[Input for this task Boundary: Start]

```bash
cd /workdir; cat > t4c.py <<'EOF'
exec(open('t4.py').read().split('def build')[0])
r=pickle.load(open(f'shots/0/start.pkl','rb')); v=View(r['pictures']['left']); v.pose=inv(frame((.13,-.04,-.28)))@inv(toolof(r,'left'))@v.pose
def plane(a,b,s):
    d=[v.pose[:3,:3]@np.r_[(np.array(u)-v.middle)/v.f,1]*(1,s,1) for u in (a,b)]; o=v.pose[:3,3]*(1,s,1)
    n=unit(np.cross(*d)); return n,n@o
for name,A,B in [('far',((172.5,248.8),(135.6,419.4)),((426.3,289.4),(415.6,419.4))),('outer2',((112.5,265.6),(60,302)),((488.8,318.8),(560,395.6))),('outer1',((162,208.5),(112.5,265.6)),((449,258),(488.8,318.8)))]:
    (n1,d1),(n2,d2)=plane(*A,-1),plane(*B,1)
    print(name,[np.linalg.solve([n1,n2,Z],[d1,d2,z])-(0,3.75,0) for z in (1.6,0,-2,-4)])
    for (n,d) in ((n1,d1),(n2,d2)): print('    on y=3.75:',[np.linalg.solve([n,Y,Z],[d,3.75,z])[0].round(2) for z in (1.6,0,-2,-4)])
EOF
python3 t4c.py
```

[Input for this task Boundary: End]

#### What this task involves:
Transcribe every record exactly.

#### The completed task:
```bash
cd /workdir; cat > t4c.py <<'EOF'
exec(open('t4.py').read().split('def build')[0])
r=pickle.load(open(f'shots/0/start.pkl','rb')); v=View(r['pictures']['left']); v.pose=inv(frame((.13,-.04,-.28)))@inv(toolof(r,'left'))@v.pose
def plane(a,b,s):
    d=[v.pose[:3,:3]@np.r_[(np.array(u)-v.middle)/v.f,1]*(1,s,1) for u in (a,b)]; o=v.pose[:3,3]*(1,s,1)
    n=unit(np.cross(*d)); return n,n@o
for name,A,B in [('far',((172.5,248.8),(135.6,419.4)),((426.3,289.4),(415.6,419.4))),('outer2',((112.5,265.6),(60,302)),((488.8,318.8),(560,395.6))),('outer1',((162,208.5),(112.5,265.6)),((449,258),(488.8,318.8)))]:
    (n1,d1),(n2,d2)=plane(*A,-1),plane(*B,1)
    print(name,[np.linalg.solve([n1,n2,Z],[d1,d2,z])-(0,3.75,0) for z in (1.6,0,-2,-4)])
    for (n,d) in ((n1,d1),(n2,d2)): print('    on y=3.75:',[np.linalg.solve([n,Y,Z],[d,3.75,z])[0].round(2) for z in (1.6,0,-2,-4)])
EOF
python3 t4c.py
```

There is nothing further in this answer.